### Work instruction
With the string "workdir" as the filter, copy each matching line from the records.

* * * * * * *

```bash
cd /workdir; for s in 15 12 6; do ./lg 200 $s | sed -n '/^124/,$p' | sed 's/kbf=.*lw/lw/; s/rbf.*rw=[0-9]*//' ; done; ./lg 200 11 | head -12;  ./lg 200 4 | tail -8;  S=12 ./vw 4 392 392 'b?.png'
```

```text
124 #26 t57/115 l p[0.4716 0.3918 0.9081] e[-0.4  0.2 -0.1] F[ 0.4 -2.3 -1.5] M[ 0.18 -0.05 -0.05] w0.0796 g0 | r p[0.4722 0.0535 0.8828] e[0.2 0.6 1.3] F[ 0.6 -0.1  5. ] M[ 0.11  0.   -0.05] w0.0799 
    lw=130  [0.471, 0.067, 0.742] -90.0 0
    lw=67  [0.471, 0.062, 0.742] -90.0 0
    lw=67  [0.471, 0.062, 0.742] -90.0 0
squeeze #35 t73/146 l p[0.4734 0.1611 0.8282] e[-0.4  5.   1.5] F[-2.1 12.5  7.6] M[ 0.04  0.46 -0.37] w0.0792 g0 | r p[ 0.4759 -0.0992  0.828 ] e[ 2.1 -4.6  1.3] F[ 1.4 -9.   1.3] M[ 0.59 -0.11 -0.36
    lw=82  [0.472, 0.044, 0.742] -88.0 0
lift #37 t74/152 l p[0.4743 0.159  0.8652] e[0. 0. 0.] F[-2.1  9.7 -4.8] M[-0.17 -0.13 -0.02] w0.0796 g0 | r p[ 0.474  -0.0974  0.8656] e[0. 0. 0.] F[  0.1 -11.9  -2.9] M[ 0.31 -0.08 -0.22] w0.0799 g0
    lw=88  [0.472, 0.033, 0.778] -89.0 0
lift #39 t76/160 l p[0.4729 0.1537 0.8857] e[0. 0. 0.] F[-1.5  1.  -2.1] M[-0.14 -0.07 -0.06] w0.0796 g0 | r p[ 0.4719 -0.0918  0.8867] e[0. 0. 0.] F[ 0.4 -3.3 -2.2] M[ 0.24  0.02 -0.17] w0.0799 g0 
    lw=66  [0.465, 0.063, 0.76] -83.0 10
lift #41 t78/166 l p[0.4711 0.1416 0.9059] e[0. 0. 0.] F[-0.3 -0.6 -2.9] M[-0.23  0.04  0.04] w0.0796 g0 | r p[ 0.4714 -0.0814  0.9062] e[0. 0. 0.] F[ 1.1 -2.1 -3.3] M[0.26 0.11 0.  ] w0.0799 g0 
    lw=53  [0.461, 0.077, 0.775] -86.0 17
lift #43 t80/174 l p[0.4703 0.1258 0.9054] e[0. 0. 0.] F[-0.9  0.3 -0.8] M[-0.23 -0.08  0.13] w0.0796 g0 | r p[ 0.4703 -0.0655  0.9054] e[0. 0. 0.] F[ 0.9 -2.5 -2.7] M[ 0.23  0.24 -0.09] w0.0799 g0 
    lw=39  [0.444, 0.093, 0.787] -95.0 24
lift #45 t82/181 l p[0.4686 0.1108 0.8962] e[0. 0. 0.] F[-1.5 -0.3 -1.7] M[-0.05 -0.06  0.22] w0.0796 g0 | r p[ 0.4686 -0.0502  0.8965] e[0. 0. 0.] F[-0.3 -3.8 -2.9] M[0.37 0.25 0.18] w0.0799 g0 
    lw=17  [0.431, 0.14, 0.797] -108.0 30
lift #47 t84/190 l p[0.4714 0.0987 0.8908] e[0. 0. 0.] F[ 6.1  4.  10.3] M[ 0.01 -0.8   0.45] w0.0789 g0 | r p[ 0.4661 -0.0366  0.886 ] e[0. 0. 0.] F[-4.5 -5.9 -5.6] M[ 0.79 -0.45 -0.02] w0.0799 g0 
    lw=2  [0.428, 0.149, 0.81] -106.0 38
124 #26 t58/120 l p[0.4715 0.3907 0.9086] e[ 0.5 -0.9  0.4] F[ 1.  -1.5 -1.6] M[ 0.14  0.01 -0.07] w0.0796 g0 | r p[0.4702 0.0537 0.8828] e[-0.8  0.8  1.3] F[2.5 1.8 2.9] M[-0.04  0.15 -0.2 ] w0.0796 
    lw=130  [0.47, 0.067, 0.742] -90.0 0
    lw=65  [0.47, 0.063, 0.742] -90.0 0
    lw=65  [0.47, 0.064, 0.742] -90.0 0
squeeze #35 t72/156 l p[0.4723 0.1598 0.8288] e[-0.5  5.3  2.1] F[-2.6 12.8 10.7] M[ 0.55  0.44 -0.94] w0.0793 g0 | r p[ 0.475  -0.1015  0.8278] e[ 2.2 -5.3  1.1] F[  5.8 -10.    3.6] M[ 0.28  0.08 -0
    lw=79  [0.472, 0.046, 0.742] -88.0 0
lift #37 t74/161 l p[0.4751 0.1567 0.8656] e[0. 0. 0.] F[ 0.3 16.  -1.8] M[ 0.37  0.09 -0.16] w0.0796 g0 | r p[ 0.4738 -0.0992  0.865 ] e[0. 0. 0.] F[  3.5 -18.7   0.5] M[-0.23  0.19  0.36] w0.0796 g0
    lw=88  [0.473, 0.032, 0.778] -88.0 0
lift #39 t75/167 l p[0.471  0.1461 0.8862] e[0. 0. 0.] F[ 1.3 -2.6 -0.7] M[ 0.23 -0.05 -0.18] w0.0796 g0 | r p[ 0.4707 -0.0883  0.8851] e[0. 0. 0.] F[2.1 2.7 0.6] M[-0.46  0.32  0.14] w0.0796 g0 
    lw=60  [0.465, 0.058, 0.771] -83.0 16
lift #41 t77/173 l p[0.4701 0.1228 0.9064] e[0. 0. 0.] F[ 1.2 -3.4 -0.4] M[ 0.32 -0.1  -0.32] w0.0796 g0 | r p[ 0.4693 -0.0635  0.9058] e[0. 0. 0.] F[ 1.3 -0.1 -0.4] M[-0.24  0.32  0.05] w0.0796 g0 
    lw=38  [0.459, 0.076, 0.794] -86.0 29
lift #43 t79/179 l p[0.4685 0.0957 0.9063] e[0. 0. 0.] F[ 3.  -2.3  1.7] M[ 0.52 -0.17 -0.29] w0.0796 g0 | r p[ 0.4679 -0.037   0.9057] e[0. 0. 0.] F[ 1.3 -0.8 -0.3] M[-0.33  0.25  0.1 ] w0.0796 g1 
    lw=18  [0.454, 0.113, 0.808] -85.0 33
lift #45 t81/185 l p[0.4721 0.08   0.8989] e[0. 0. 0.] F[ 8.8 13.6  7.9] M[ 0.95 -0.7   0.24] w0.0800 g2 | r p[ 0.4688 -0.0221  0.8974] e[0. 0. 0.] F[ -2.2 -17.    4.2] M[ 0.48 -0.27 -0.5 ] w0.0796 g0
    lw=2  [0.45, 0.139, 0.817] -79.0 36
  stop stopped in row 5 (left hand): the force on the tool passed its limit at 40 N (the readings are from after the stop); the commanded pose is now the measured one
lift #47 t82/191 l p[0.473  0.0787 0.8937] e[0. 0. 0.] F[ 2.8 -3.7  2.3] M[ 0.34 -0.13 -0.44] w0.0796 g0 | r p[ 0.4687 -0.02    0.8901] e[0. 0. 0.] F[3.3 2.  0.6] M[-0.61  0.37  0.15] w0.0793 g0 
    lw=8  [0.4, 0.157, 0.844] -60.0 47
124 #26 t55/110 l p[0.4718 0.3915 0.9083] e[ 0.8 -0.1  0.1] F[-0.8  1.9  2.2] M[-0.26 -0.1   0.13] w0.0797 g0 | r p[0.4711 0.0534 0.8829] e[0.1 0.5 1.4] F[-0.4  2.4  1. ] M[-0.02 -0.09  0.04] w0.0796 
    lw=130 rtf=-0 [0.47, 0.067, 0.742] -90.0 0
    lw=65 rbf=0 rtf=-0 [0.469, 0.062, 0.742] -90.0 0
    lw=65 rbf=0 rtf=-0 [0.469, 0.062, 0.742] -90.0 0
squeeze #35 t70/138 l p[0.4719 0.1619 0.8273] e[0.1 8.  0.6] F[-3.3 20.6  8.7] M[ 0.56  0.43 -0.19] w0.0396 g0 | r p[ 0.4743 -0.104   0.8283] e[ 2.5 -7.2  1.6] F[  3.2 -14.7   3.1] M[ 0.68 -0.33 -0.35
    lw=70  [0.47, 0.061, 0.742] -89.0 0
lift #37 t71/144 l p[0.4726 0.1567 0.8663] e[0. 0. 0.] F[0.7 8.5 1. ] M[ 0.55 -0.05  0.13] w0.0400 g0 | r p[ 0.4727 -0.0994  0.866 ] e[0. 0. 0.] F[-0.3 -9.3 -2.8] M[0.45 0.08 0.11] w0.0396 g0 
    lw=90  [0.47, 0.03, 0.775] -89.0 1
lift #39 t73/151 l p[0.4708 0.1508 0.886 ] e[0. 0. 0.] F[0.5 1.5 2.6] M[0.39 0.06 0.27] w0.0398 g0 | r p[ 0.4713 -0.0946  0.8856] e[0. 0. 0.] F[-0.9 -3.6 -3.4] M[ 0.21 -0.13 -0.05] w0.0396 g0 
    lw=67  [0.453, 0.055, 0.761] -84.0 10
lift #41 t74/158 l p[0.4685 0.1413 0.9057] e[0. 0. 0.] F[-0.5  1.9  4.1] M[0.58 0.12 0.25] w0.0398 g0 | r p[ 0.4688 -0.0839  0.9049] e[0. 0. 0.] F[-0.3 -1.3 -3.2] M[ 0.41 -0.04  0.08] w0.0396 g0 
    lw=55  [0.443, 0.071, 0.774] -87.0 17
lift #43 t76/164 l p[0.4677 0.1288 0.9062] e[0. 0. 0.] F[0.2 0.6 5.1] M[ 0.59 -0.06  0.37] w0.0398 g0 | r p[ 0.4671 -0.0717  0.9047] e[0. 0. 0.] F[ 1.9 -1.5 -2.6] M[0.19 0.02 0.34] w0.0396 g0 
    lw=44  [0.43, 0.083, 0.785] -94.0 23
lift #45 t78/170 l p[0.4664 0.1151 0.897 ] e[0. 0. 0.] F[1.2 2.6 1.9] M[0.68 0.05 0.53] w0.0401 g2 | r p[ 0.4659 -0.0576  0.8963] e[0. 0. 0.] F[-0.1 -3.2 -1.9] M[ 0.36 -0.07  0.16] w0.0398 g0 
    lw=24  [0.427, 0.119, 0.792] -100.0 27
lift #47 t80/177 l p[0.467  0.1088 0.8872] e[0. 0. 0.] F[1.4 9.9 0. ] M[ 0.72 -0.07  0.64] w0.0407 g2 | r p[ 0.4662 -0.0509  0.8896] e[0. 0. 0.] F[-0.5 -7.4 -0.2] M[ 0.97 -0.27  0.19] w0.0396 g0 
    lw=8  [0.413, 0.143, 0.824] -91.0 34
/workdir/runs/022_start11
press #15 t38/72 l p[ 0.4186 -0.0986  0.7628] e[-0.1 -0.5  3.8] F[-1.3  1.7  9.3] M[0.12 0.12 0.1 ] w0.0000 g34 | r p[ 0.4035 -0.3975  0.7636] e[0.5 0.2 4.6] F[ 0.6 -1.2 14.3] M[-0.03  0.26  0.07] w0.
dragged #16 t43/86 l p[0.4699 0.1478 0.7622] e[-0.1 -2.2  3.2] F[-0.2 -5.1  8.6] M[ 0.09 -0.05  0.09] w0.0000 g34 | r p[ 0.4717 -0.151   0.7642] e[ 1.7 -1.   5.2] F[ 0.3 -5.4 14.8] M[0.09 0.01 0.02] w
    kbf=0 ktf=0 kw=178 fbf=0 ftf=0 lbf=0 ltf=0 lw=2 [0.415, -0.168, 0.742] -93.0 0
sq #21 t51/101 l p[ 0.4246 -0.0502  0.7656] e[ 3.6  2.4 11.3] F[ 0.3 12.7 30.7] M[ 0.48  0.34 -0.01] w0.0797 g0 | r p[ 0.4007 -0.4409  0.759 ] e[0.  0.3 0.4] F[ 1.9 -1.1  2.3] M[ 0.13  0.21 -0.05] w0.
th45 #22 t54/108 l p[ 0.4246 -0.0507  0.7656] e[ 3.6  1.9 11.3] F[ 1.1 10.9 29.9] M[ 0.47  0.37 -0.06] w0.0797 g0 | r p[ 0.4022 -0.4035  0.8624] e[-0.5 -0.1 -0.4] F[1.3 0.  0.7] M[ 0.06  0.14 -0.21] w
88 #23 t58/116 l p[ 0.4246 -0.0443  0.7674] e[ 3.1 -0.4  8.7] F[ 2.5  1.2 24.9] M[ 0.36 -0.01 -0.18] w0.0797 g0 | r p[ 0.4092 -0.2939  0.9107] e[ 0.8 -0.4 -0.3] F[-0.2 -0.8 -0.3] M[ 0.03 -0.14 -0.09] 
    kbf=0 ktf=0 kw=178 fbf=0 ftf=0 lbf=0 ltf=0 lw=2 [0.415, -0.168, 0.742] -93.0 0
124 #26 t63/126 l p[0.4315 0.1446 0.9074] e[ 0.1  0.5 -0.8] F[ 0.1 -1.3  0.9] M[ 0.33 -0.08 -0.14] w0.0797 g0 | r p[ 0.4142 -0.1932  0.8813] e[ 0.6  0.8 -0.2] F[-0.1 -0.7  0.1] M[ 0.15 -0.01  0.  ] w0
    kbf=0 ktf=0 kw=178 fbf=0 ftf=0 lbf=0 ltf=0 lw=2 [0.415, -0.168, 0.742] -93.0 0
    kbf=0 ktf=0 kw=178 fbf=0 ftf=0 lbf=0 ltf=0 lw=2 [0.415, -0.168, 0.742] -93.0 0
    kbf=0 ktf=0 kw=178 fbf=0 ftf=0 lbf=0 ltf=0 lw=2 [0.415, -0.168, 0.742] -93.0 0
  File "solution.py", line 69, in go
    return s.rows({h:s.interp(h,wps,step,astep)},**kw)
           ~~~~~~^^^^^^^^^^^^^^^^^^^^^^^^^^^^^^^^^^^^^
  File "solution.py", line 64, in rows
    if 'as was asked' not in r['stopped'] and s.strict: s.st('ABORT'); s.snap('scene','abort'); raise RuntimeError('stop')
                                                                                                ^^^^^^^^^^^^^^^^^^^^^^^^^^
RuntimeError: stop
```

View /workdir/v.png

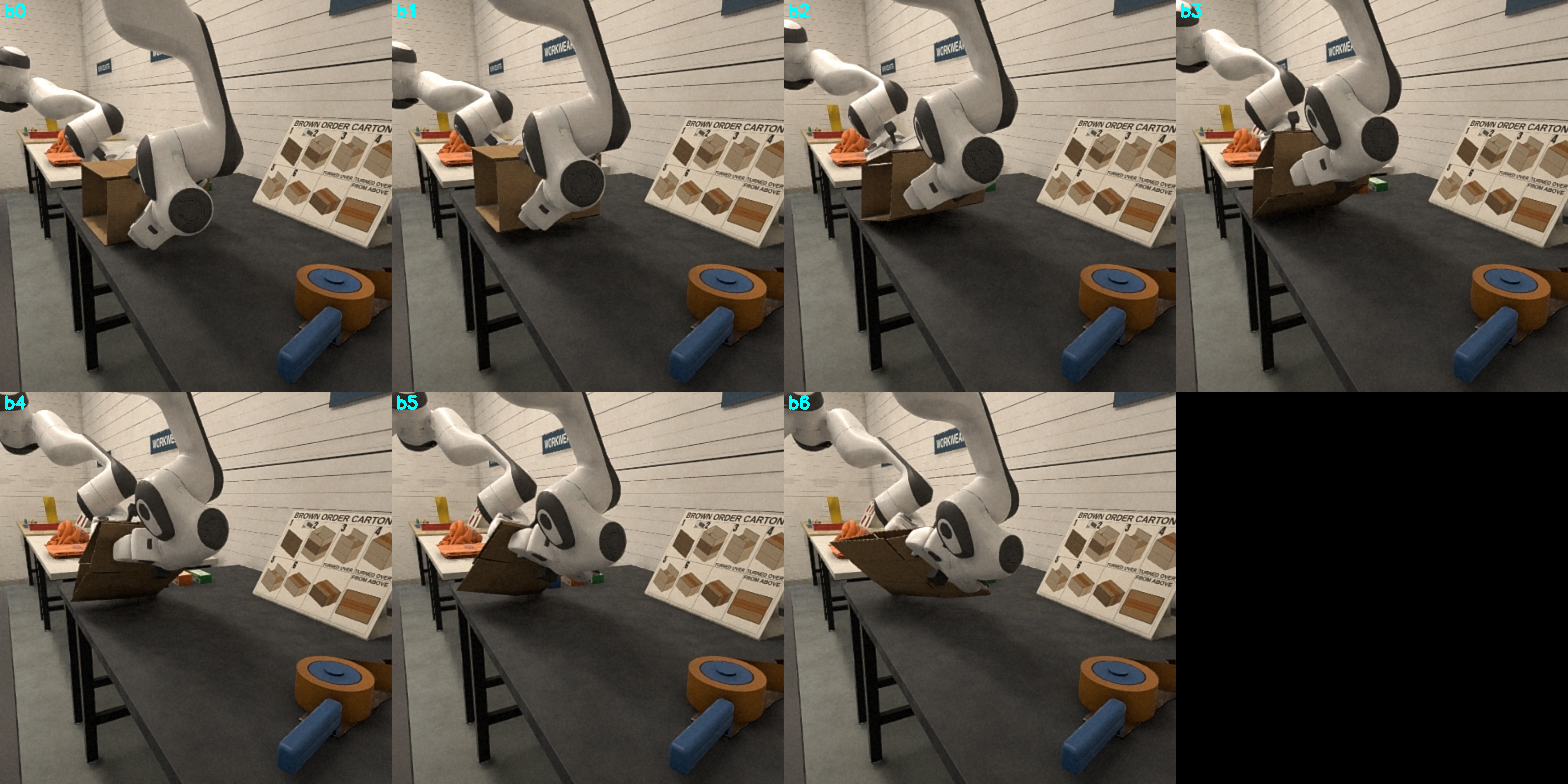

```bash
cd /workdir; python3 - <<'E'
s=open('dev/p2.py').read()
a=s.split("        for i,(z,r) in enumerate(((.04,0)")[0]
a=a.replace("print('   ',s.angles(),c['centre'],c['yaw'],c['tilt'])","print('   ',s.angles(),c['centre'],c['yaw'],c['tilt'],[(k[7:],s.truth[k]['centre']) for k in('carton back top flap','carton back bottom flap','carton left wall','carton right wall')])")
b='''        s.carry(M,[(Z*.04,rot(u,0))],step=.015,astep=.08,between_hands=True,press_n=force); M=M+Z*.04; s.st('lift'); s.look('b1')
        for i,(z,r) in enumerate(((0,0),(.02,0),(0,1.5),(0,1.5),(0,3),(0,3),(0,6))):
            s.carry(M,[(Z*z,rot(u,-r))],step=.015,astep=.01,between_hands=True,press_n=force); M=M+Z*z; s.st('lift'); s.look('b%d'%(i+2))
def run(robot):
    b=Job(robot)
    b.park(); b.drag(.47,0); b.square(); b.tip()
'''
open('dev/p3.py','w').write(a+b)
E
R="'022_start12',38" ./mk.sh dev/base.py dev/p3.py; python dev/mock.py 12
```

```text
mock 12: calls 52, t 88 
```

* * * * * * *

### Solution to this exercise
cd /workdir; for s in 15 12 6; do ./lg 200 $s | sed -n '/^124/,$p' | sed 's/kbf=.*lw/lw/; s/rbf.*rw=[0-9]*//' ; done; ./lg 200 11 | head -12;  ./lg 200 4 | tail -8;  S=12 ./vw 4 392 392 'b?.png'
/workdir/runs/022_start11
View /workdir/v.png
cd /workdir; python3 - <<'E'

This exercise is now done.